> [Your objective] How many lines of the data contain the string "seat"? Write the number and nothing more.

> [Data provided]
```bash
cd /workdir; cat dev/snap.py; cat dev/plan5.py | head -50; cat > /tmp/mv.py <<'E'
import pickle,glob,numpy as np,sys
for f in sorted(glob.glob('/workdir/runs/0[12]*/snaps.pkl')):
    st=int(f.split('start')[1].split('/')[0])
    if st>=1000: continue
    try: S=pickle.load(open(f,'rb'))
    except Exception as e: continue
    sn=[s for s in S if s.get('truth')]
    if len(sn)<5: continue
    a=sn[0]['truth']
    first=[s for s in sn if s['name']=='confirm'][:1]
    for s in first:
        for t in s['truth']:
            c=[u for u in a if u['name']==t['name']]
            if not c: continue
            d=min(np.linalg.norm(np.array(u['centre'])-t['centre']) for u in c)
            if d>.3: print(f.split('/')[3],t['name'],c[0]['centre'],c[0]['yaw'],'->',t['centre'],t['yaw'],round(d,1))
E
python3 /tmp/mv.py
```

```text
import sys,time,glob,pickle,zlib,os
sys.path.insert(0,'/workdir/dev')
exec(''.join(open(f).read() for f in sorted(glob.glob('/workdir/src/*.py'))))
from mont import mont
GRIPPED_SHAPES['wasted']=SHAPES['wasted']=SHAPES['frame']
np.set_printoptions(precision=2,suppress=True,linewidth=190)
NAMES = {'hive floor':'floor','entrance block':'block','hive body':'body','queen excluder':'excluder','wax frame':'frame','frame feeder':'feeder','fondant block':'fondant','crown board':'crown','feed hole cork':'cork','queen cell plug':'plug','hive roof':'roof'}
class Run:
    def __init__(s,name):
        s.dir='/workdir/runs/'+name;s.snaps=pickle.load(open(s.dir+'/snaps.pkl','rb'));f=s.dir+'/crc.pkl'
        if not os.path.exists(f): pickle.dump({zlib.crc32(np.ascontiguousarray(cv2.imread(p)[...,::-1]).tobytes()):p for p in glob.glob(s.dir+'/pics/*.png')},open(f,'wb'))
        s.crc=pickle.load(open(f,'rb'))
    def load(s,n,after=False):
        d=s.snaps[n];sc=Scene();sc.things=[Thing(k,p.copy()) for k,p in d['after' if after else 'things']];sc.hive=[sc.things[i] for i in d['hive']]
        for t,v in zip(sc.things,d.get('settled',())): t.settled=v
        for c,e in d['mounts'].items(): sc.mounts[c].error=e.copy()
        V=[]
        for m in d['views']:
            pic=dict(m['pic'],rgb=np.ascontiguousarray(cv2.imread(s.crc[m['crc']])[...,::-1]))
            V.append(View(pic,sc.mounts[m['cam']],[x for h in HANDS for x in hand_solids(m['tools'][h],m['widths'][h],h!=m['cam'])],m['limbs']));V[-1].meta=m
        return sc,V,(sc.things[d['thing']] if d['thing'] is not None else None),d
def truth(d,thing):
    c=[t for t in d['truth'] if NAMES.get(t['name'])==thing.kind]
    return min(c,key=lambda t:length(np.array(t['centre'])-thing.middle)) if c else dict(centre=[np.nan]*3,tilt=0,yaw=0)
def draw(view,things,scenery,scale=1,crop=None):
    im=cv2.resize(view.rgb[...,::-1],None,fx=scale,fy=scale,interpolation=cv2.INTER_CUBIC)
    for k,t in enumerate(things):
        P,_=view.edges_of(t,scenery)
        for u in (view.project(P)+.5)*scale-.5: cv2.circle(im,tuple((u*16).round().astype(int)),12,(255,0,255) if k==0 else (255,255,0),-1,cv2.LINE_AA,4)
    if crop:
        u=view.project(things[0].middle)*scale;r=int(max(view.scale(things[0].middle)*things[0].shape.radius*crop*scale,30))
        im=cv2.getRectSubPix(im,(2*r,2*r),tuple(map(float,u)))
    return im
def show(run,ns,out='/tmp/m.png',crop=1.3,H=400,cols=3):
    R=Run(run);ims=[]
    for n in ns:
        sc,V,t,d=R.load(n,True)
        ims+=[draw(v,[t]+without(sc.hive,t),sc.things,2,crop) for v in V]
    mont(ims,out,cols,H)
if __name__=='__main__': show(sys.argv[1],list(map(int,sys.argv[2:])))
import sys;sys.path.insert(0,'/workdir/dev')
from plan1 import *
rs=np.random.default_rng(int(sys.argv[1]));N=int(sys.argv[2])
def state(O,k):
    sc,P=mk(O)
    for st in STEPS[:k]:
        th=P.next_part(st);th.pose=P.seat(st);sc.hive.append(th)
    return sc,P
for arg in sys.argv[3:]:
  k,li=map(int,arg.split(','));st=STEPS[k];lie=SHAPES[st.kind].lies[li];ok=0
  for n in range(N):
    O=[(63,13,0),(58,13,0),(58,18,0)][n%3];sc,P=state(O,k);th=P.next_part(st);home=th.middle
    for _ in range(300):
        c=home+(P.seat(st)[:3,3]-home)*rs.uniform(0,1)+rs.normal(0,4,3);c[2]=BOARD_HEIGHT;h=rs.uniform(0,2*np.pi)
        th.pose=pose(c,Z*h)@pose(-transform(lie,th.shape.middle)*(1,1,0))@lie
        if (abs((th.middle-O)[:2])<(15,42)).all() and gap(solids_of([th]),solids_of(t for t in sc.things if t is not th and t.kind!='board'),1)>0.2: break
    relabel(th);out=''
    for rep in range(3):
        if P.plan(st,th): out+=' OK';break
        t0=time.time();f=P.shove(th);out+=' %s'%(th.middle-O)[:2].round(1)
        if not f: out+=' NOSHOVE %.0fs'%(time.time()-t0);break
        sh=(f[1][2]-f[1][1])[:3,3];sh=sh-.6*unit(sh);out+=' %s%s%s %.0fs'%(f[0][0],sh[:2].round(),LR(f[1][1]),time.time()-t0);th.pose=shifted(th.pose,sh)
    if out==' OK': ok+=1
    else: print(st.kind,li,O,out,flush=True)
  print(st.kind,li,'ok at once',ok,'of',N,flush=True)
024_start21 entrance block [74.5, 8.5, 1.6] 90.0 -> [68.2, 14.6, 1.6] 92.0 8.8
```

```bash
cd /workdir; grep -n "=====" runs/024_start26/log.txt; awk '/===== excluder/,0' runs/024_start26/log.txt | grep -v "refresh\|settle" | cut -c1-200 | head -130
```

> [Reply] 2